Setelah bertemu teman saya, kami berbincang sejenak untuk menentukan mau pergi kemana. Akhirnya kami memutuskan untuk ke kafe dekat stasiun kereta. Sebelumnya, kami berhenti dulu di musholla—maghrib hampir masuk—karena kafe dekat stasiun tidak ada musholla. Setelah shalat, kami ke kafe, memesan makanan dan minuman, lalu duduk. Obrolan mengalir: kabar masing-masing, cerita pekerjaan, kisahnya sebagai CPNS, kenangan teman-teman kuliah. Waktu terasa tidak nyata, berjalan cepat. Saya melirik jam: 18.20. Jadwal kereta saya 18.49. Makanan dan minuman belum habis, tapi kami harus bergegas. Makanan dibungkus. Teman saya mengantar ke stasiun dengan motor, menembus hujan yang sejak sore tak berhenti. Saya sungkan sekali, mengucapkan maaf berkali-kali.
Di stasiun, saya check-in, menunggu sebentar di ruang tunggu yang lembab oleh udara hujan. Kereta lokal ekonomi seharga 15 ribu datang. Saya bersyukur dapat duduk sendiri. Niatnya tidak tidur sampai Malang, tapi tubuh menyerah. Beberapa kali saya terlelap, terbangun, lalu terlelap lagi—capek fisik, capek pikiran.
Tiba di Malang sekitar jam setengah 12 malam. Saya pesan ojek online ke kantor untuk mengambil motor yang sebelumnya saya titipkan. Jalanan sepi, dingin setelah hujan, lampu-lampu kuning memantul di aspal basah. Di kepala, perasaan lega dan takut bercampur: lega karena diskusi selesai, takut karena revisi masih menunggu. Dari kantor, saya pulang naik motor sendiri. Alhamdulillah—masih hidup sampai sekarang.
Refleksi yang pelan, tapi menancap
Hari itu menguras tenaga dan pikiran. Saya merasa kecil, malu, dan jengkel. Tapi saya juga belajar beberapa hal:
- Tentang proyek: yang di atas kertas rapi, di lapangan selalu berantakan.
- Tentang tim: tanpa komunikasi yang jelas dan leader yang bertanggung jawab, staf mudah tersesat.
- Tentang diri sendiri: kadang kita harus memilih cara pulang yang menjaga tubuh dan kepala tetap waras, meski kelihatannya egois.
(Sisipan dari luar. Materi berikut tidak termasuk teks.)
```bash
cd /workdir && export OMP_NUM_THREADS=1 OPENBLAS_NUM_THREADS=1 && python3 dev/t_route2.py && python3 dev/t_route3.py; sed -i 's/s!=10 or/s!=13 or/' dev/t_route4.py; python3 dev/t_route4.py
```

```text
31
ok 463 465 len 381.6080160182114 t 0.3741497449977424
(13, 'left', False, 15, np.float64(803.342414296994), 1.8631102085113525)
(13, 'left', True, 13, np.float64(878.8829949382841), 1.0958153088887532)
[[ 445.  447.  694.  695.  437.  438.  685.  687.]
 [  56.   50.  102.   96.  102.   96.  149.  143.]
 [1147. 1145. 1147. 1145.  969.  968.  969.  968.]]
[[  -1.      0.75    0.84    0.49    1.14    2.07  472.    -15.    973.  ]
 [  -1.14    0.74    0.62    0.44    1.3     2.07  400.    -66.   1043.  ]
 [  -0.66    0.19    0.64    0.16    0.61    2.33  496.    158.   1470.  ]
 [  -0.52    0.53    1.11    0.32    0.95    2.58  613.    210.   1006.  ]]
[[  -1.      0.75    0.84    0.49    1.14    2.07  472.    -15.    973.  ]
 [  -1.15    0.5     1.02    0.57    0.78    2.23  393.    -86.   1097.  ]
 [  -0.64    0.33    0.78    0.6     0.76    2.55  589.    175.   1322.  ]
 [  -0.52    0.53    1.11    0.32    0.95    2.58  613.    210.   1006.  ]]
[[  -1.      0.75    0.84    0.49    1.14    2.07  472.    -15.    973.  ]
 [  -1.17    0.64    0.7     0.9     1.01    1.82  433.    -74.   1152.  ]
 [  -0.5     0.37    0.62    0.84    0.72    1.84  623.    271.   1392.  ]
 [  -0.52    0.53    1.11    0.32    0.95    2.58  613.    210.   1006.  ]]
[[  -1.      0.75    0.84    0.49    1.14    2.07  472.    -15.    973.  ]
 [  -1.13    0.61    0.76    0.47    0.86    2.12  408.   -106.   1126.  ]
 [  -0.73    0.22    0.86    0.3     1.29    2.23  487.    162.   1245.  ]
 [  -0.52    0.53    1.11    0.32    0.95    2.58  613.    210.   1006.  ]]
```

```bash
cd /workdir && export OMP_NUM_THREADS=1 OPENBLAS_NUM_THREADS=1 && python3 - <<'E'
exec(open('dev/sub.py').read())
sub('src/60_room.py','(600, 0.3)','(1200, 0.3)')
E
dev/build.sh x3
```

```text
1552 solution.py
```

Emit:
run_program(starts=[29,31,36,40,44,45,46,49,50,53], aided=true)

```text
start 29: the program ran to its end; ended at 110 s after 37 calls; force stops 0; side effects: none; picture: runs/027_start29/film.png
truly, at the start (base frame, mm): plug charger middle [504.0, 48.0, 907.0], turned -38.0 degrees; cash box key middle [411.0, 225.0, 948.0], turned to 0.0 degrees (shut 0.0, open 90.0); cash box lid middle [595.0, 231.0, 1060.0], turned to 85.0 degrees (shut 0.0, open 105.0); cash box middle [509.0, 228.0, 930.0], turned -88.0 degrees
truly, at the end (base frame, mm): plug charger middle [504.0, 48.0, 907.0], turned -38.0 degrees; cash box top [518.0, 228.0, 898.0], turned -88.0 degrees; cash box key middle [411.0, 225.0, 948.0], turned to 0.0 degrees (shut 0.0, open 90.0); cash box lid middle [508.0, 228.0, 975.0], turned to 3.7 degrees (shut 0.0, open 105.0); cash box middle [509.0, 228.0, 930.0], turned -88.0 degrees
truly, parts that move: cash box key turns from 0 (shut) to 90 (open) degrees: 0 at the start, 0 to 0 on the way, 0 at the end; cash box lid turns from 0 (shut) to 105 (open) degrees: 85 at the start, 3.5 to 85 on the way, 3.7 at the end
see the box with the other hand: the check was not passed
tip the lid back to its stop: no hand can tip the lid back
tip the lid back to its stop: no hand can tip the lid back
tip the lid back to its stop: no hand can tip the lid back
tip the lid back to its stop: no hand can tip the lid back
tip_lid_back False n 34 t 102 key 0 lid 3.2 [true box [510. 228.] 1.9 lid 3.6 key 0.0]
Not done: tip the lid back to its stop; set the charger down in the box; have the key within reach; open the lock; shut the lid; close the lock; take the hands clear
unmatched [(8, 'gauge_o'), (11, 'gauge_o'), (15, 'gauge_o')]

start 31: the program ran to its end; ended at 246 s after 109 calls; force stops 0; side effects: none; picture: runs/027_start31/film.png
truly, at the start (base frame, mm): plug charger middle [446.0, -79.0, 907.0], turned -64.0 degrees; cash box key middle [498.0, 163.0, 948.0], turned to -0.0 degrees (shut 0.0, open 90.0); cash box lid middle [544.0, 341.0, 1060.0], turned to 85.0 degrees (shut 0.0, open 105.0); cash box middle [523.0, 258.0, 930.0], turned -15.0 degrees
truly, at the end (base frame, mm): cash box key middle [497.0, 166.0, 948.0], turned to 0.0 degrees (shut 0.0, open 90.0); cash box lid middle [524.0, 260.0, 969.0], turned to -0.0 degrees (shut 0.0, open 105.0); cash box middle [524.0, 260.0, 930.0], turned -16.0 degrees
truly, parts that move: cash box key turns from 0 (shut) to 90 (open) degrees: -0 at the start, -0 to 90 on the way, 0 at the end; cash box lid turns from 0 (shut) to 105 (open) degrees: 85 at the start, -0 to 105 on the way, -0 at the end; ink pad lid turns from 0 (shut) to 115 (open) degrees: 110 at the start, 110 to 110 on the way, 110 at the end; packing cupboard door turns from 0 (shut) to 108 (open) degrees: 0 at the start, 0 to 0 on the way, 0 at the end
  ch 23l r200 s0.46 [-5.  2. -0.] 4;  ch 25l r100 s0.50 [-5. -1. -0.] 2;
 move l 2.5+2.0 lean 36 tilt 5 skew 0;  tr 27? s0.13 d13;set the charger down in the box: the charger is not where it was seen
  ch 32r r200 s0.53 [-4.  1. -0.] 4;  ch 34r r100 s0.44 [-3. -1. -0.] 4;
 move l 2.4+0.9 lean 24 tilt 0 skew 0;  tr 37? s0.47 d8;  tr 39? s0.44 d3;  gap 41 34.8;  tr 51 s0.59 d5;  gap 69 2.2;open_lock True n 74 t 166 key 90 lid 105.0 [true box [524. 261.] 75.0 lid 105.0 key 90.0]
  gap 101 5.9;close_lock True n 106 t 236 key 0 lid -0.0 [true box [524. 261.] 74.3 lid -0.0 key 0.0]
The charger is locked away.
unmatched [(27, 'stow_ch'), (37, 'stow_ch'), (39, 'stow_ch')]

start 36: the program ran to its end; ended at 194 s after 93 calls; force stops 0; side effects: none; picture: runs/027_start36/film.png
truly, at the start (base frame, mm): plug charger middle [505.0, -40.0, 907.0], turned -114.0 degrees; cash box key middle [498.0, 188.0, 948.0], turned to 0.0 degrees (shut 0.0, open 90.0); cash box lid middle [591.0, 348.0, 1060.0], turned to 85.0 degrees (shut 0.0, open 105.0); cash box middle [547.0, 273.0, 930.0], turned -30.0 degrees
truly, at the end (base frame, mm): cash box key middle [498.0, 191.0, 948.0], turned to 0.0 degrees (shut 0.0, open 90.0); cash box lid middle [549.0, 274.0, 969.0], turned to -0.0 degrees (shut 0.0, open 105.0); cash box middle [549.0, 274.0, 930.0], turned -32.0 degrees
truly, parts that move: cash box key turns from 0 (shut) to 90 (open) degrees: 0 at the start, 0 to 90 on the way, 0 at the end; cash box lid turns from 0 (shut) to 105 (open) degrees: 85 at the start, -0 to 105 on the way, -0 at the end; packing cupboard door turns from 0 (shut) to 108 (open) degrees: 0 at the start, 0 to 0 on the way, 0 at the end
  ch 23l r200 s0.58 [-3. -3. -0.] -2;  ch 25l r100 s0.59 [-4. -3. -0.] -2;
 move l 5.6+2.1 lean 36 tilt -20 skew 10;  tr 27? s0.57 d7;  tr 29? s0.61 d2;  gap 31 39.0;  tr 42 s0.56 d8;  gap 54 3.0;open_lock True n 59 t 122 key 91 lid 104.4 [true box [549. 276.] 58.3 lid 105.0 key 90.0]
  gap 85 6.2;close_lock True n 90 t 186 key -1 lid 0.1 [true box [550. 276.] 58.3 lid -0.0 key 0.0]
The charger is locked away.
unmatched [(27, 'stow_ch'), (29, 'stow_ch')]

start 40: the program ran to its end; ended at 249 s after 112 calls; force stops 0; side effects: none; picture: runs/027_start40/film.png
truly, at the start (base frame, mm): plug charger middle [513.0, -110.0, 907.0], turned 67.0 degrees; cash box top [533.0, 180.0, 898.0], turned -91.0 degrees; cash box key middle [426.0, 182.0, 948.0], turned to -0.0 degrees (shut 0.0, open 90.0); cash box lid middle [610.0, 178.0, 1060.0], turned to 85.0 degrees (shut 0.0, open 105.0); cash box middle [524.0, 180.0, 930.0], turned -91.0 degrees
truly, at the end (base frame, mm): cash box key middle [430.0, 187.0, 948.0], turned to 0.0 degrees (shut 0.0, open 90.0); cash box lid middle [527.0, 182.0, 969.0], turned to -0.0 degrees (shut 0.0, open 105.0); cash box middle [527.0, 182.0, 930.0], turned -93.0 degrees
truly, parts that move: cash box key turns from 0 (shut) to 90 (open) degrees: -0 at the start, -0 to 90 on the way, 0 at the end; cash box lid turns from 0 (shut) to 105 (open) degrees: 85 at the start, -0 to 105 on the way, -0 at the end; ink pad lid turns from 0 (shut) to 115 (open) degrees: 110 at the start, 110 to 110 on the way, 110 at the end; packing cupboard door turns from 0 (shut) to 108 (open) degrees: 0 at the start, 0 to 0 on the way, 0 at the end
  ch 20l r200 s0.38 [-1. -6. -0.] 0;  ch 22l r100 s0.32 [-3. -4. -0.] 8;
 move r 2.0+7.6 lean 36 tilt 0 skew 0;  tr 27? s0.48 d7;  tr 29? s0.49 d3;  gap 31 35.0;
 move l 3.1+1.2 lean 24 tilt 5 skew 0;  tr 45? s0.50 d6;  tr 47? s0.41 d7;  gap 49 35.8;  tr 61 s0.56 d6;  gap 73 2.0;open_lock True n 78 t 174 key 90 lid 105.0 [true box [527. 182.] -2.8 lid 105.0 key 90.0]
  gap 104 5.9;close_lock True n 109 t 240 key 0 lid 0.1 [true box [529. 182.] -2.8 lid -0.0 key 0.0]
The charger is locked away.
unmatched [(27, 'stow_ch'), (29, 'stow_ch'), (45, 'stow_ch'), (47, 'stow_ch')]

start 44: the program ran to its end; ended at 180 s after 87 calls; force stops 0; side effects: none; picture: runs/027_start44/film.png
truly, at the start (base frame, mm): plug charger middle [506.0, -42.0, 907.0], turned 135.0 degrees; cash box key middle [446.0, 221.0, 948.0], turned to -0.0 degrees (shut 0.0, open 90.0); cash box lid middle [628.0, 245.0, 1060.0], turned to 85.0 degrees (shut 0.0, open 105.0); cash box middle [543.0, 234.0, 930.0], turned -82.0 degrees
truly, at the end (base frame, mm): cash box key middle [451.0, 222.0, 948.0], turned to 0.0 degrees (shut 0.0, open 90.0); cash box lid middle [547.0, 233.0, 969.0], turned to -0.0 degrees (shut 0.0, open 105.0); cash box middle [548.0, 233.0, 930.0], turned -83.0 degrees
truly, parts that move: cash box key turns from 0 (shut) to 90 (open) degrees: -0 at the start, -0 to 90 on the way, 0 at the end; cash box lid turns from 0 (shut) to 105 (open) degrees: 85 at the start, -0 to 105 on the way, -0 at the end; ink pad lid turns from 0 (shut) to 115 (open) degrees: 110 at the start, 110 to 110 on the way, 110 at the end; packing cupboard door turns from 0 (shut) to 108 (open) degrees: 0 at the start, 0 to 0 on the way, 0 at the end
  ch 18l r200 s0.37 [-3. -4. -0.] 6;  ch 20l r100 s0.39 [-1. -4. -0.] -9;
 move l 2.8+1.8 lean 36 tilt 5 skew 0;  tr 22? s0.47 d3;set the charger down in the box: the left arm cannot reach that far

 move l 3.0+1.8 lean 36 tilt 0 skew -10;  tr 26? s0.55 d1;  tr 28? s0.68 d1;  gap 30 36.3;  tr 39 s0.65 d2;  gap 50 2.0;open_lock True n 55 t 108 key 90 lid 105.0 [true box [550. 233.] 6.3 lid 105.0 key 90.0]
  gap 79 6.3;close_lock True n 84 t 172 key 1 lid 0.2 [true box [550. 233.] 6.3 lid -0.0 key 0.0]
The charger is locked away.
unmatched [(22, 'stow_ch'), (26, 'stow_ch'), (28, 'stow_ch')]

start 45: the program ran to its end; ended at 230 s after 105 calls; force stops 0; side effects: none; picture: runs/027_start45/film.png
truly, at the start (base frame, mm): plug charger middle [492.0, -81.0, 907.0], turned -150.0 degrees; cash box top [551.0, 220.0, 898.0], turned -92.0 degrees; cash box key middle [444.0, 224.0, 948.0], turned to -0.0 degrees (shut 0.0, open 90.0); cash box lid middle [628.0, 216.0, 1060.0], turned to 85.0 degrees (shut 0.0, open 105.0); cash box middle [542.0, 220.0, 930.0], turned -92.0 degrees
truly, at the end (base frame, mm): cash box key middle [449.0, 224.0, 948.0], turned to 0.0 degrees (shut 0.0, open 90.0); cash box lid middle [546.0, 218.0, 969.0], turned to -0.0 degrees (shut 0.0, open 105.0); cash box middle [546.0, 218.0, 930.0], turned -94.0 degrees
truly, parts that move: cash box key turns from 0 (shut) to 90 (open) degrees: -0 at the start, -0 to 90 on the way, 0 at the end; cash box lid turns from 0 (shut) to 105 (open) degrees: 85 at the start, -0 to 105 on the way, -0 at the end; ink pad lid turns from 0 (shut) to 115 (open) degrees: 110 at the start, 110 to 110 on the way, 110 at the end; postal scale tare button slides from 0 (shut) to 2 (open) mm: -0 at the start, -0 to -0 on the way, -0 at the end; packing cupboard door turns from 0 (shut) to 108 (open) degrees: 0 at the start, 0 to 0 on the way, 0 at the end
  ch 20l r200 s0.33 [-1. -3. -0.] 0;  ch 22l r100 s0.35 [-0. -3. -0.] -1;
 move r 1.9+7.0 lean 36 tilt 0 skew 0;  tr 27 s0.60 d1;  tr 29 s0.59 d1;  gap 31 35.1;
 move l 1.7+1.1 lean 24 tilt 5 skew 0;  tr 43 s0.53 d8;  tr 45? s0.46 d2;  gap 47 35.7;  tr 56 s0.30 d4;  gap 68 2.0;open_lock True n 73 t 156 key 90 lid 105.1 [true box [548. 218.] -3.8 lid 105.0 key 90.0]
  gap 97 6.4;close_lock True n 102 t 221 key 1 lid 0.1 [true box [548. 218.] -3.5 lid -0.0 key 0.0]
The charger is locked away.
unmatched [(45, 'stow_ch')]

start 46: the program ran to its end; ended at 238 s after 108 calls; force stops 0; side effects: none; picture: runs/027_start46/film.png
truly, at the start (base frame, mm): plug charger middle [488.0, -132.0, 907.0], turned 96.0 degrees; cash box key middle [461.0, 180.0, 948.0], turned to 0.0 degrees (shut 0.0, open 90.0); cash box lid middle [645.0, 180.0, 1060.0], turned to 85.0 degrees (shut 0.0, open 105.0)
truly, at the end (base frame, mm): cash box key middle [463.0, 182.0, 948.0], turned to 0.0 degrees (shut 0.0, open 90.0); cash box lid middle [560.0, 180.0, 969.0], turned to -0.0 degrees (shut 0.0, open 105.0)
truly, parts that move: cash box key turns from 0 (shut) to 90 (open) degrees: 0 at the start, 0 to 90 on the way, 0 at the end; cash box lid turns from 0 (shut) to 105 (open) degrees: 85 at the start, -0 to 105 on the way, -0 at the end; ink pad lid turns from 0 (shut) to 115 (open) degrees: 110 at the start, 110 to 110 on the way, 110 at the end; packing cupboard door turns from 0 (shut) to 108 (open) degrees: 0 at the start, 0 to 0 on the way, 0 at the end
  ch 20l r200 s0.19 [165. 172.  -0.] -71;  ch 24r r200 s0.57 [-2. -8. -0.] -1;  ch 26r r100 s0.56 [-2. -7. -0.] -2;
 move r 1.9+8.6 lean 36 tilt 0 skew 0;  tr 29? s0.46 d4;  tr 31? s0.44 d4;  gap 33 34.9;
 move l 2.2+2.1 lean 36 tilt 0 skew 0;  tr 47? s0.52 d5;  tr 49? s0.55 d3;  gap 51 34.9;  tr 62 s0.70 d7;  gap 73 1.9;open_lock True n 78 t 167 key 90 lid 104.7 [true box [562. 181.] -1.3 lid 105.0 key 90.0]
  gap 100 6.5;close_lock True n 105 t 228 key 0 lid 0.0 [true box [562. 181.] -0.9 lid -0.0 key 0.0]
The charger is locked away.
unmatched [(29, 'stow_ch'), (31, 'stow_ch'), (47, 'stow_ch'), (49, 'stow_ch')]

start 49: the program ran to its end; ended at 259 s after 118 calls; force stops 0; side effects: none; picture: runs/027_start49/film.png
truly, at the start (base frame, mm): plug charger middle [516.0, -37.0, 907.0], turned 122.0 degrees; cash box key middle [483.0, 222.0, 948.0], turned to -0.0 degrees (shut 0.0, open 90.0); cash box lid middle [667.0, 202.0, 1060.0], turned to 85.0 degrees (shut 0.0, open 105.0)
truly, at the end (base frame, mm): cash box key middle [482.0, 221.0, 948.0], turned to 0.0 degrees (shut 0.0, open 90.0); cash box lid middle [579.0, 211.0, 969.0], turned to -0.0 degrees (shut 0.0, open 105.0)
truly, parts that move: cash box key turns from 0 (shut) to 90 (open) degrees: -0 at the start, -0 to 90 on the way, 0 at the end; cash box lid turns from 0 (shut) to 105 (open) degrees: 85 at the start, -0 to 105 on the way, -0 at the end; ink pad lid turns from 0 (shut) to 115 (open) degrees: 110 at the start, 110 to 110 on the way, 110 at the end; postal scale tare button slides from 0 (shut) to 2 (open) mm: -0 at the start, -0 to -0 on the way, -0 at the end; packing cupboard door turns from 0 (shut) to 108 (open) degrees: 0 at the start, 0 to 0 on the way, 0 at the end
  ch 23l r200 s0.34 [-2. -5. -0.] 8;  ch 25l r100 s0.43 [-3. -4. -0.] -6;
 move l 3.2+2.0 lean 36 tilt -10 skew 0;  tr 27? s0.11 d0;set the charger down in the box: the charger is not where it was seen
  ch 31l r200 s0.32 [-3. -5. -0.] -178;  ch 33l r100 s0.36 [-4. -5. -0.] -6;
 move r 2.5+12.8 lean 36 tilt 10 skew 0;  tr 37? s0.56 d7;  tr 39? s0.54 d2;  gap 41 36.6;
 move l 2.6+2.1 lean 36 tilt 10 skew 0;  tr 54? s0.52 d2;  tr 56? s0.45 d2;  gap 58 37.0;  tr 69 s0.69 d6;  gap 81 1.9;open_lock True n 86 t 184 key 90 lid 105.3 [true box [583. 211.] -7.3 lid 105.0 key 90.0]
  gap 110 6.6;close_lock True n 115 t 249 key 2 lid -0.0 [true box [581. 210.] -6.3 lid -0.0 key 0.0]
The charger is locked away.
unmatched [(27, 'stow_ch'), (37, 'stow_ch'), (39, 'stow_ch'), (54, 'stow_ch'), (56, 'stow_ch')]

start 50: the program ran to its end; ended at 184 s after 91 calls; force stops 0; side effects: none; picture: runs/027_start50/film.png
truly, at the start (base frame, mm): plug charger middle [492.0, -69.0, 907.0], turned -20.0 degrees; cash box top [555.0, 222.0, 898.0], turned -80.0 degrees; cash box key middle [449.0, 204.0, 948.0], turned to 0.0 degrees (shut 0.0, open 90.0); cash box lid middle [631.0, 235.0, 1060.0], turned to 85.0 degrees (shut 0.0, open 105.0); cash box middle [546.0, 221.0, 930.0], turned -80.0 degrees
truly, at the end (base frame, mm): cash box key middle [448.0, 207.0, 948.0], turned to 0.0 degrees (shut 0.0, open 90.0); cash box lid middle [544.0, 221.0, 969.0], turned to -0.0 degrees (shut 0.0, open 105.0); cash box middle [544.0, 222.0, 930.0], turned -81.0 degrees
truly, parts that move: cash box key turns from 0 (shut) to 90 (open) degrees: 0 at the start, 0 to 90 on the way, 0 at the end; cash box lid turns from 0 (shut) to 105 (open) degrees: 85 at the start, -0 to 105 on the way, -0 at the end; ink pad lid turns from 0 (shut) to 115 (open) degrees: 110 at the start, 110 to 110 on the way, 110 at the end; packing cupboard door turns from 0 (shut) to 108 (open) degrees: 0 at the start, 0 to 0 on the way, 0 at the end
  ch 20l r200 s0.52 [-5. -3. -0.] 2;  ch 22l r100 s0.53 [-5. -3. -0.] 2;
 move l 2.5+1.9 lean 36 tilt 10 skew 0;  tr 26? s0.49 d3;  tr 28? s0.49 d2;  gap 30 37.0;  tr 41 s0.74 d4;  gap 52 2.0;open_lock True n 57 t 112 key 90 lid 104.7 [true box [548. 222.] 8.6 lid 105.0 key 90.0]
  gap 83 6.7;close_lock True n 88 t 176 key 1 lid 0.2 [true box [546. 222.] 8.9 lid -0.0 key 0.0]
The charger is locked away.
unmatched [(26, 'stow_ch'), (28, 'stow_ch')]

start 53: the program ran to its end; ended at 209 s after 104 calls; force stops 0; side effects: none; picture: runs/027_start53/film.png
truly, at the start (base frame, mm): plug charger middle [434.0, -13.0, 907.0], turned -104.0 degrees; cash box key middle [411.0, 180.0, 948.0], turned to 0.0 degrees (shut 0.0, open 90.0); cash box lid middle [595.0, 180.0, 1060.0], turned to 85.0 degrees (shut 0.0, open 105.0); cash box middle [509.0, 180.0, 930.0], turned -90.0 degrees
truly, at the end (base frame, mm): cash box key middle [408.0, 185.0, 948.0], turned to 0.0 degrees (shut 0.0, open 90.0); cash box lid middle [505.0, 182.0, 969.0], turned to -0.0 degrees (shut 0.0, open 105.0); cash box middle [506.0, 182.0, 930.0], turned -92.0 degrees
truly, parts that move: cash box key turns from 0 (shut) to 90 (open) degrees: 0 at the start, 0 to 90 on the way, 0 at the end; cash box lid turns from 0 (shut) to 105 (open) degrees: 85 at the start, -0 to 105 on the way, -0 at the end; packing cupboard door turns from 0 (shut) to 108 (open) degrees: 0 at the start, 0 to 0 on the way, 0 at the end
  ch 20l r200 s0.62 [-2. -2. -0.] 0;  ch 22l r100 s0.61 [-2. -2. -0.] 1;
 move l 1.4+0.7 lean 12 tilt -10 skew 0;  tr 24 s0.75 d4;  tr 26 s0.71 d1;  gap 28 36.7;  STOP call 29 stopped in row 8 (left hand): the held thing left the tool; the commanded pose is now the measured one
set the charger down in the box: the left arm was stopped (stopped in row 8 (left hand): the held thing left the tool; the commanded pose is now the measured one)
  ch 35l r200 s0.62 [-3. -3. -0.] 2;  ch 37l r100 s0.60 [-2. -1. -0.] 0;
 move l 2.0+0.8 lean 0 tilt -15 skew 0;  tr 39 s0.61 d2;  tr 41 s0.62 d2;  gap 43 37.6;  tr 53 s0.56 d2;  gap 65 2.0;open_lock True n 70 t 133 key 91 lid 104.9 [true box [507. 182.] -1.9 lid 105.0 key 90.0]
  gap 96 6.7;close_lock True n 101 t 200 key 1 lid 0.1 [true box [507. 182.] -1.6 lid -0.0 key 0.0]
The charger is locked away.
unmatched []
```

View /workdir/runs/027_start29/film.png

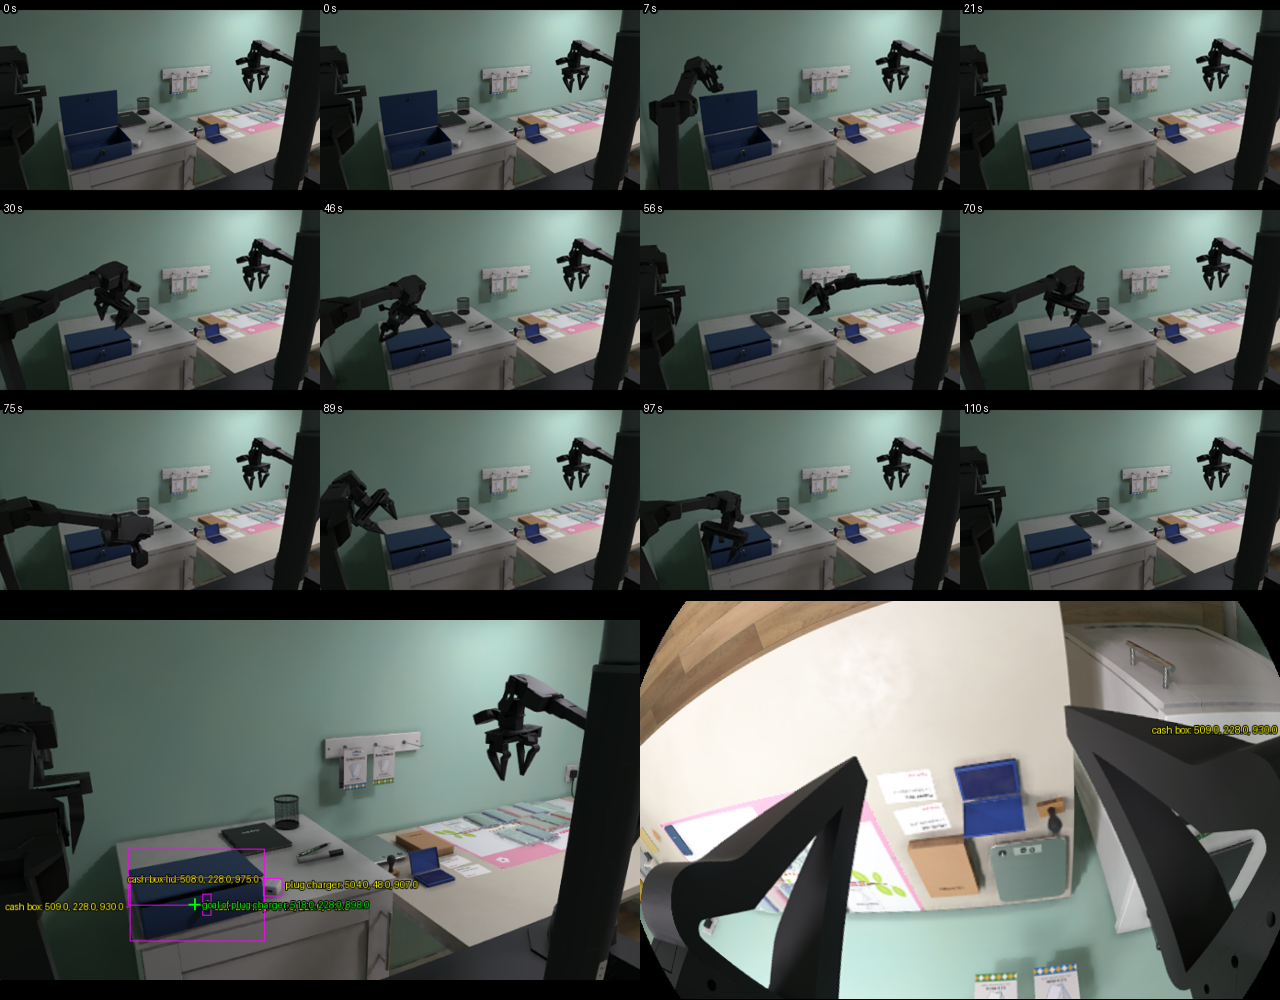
Kewarasan, ternyata, bukan datang dari proyek yang sempurna. Ia datang dari keberanian untuk tetap melangkah dalam ketidakpastian—menerima bahwa tidak semua hal bisa kita kontrol, tapi kita bisa menjaga diri, meminta maaf ketika perlu, dan terus memperbaiki yang bisa diperbaiki besok pagi.